Гостей пригласили в дом. Ушли они поздно, Крылаткины провожали их до трамвая. Это стало началом если не дружбы, то очень добрых отношений немецкой семьи с семьей советского офицера. Вилли с помощью Николая Ивановича выучился на шофера, сейчас он работал уже начальником автоколонны, но именно его инструктор горкома Курт Набут пригласил сесть за руль для поездки в Берлин за московскими гостями…

– Как сестра Гертруда поживает? – выпустив из рук рыжую голову водителя, спросил наконец Николай Иванович.

– О, Гертруда хорошо живет! Директор средней школы Гертруда! Муж – офицер Национальной народной армии! Сын учится в Берлине!.. Гертруда и ее муж хотят вас видеть!.. – Вилли говорил одними восклицаниями, восторженно.

Анна Порфирьевна со своего сиденья радостно рассмеялась. Ну и перемены!.. Вспомнила, наверное, каким мастерским приемом она опрокинула тогда этого верзилу, бывшего, правда, на двадцать с лишним лет моложе…

Когда подъезжали к Шверину; Николай Иванович вдруг разволновался, напряженно всматривался в незнакомый ему облик южных окраин города, попросил ехать потише.

– Новый район Гроссер Дрееш! – с гордостью в голосе пояснил Курт Набут.

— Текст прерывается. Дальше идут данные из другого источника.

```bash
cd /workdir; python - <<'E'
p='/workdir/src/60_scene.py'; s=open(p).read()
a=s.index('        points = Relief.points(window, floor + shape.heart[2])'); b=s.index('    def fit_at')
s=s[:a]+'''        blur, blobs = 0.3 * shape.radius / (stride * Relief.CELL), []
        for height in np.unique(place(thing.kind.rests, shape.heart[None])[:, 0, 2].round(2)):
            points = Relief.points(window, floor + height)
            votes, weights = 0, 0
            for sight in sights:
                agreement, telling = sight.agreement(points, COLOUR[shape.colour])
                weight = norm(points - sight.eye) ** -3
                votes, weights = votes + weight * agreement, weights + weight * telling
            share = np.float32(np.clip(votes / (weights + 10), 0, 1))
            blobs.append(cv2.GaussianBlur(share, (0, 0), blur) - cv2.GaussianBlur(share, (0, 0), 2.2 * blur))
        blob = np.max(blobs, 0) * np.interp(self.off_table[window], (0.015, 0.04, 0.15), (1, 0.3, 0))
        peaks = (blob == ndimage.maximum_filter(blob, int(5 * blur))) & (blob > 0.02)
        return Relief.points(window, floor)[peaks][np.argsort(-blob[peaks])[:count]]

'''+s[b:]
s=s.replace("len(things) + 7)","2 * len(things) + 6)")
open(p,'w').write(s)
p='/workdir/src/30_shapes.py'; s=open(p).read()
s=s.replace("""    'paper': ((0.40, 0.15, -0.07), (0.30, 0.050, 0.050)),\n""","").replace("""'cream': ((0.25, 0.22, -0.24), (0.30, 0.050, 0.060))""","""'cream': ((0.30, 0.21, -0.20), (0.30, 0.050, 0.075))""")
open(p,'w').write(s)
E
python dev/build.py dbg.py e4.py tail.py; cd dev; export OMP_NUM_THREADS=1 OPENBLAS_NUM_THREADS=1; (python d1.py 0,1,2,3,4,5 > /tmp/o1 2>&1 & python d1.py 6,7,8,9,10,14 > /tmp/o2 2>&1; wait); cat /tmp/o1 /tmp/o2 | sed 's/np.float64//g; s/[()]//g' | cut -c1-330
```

Но вот начались и знакомые места: миновав перекресток дорог – от Перлеберга и Кривица, машина юркнула под высокий железобетонный мост и по асфальтированному шоссе пошла вдоль старых улиц, мимо одного из внутригородских озер справа – на этой гладкой, тихой водной поверхности еще  т о г д а  устраивались мини-регаты… И вот уже показался старинный герцогский замок – внушительное сооружение с тремястами шестьюдесятью пятью башнями и башенками, вобравшее в себя архитектурные стили сразу нескольких исторических эпох.